After weighing all of the factors, Judge Corley concluded that “[w]hile some factors weigh in favor of an employment relationship, Grubhub’s lack of all necessary control over Mr. Lawson’s work, including how he performed deliveries and even whether or for how long, along with other factors persuade the Court that the contractor classification was appropriate for Mr. Lawson during his brief tenure with Grubhub.” 

Impact of This Ruling

Judge Corley’s decision provides a detailed roadmap for the internet food ordering industry, and is to date the most comprehensive analysis by a judge of worker classifications in the gig economy. The decision will be dissected and analyzed by all those in the gig economy who classify workers as independent contractors or hope to do so.

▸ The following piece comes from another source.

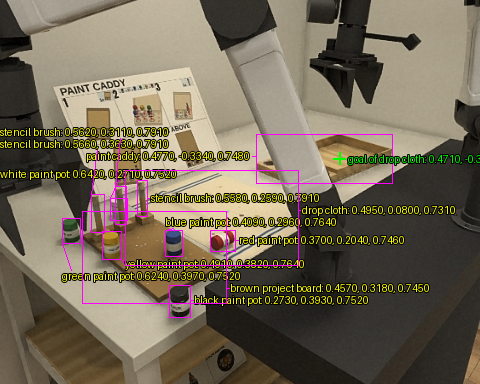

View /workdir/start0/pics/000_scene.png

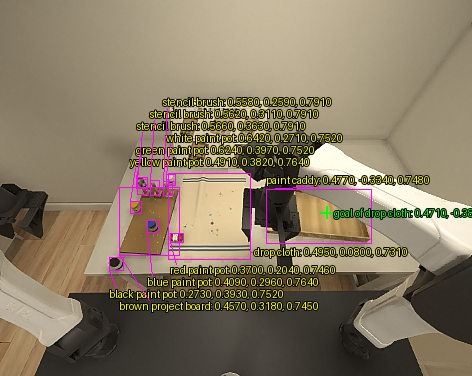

The ruling will likely have a particularly strong impact in California, where the lawsuit was based. The lawsuit asserted violations of California law, and the Borello decision relied upon by Judge Corley was a California decision. Grubhub can feel confident, at least for now, in its designation of drivers as independent contractors in California. Other gig economy businesses in California should feel encouraged if they classify their workforce as independent contractors, but should keep in mind that Judge Corley’s decision was based on the specific  facts presented at trial. If different facts were presented, she could come to a different conclusion.  For example, if a gig economy business exerts more control over a worker by requiring particular shifts to be worked, or that the work be conducted in a certain manner,   a different result is possible.

Outside of California, the impact of this decision will be more limited. Other courts are not required to follow California decisions, although they may be persuaded by Judge Corley’s analysis. Also, because the Lawson decision is fact intensive, different facts may result in different outcomes. 

Finally, this decision may be undercut very soon if the California Supreme Court decides to do away with the Borello test and adopt, instead, the ABC test which is not favorable to gig economy businesses. This is a very real possibility, as the California Supreme Court heard oral arguments on that very issue February 6, 2018.

In other words, while the Lawson decision is certainly impactful, the issue of worker classification in the gig economy is far from settled.